The P-Alert devices also send 1-s signal packets via TCP/IP connections in real-time to two central stations situated at NTU and Academia Sinica in Taipei for data processing and storage. The telemetry latency is within one second for a signal to be sent from the field site to the central station. The system is optimized on a routine basis; currently, about 90% of the station’s signals can be well received by the central stations. At the central stations, signals are received and processed by the Earthworm system developed by the US Geological Survey (Johnson et al. 1995). The P-Alert Receiver module to integrate P-Alert signals into the Earthworm system is developed by our research group at NTU. In the Earthworm system, signals are processed to determine the arrival and peak amplitudes of P-waves. P arrival and peak amplitudes of the P-waves are sent to shared memory (I). The TcPd.c association program in Earthworm computes the earthquake origin time and hypocenter using P arrivals. The magnitude is estimated using the peak amplitudes of the P-waves. The P-Alert EEW system information is triggered by 12 P-Alert stations. Generally, four to six stations of information are enough for earthquake locations. However, with a dense array in operation, good station coverage is not found by triggering only four to six stations. Thus, to have good station coverage, the optimum value of the triggering threshold in the P-Alert EEW system is set to 12 stations.

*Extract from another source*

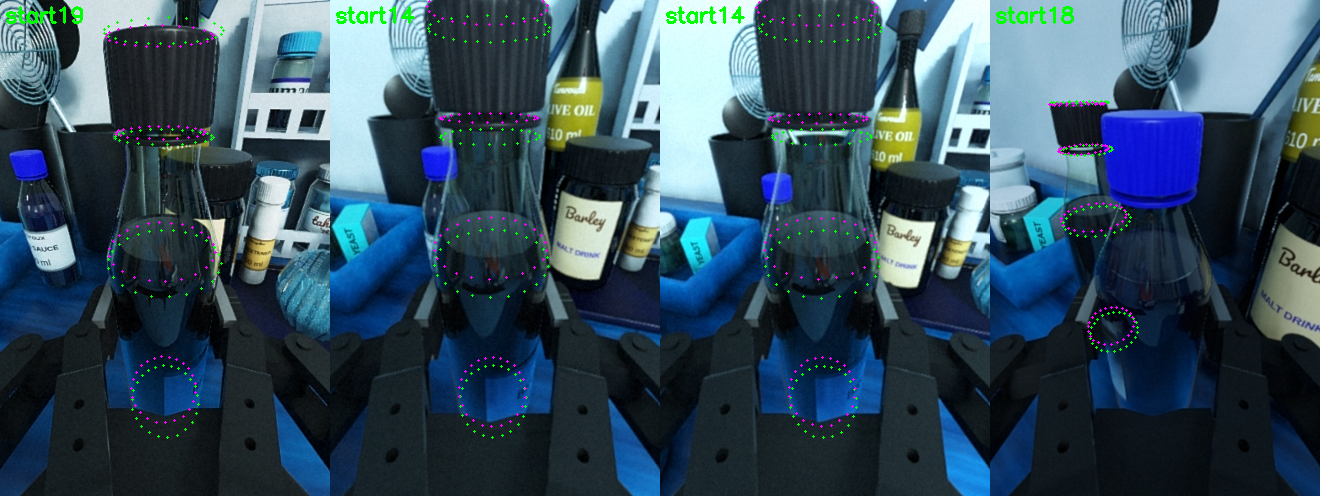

Most of the P-Alert devices are installed in the building which increases the robustness of the system. About 77% of the instruments are installed on the vertical walls on the first floor of the buildings, whereas, the other 17% are located on the second floor. As the instruments are installed on the vertical walls, the measurements may be affected by the soil–building interactions. Wang et al. (2018) compared the data recorded by the P-Alert with data from the Taiwan Strong Motion Instrumentation Program (TSMIP) instruments placed in the vicinity of P-Alerts. They found that for the instruments placed on the first floor the difference in PGA was 1.07, whereas for instruments on the second floor, the difference was 1.52. So, while using P-Alert data the values should be adjusted using the above factors. The P-Alert EEW system became operational in June 2012. From June 2012 to June 2022, a total of 36 earthquakes with \({M}_{L}\) > 5.5 and focal depth < 40 km have been detected by the network. To check the precision of locations determined by the P-Alert network, the epicenters estimated by the P-Alert system are plotted against the CWB catalog as shown in Fig. 4a. The average difference in epicenter location between the two networks is observed to be 12.1 km with a standard deviation of 9.2 km. The average difference in focal depth of the two networks (P-Alert—CWB) is − 3.6 km with a standard deviation of 15.9 km (Fig. 4b). The variation in magnitudes (\({M}_{P}\)) determined by the P-Alert system and the corresponding \({M}_{L}\) values from the CWB are shown in Fig. 4c. Magnitude uncertainty is of the order of 0.3. Figure 4d shows that the earthquake reporting time (between earthquake origin time and the time system provides information) by the P-Alert network varies from 8 to 23 s with an average of 15.5 s and a standard deviation of 4.3 s. Results indicate that for moderate to large events in Taiwan, the P-Alert EEW system can issue an early warning report at about approximately 15 s after the origin of the earthquake. In light of the above facts, a regional EEW is feasible using the low-cost sensors network.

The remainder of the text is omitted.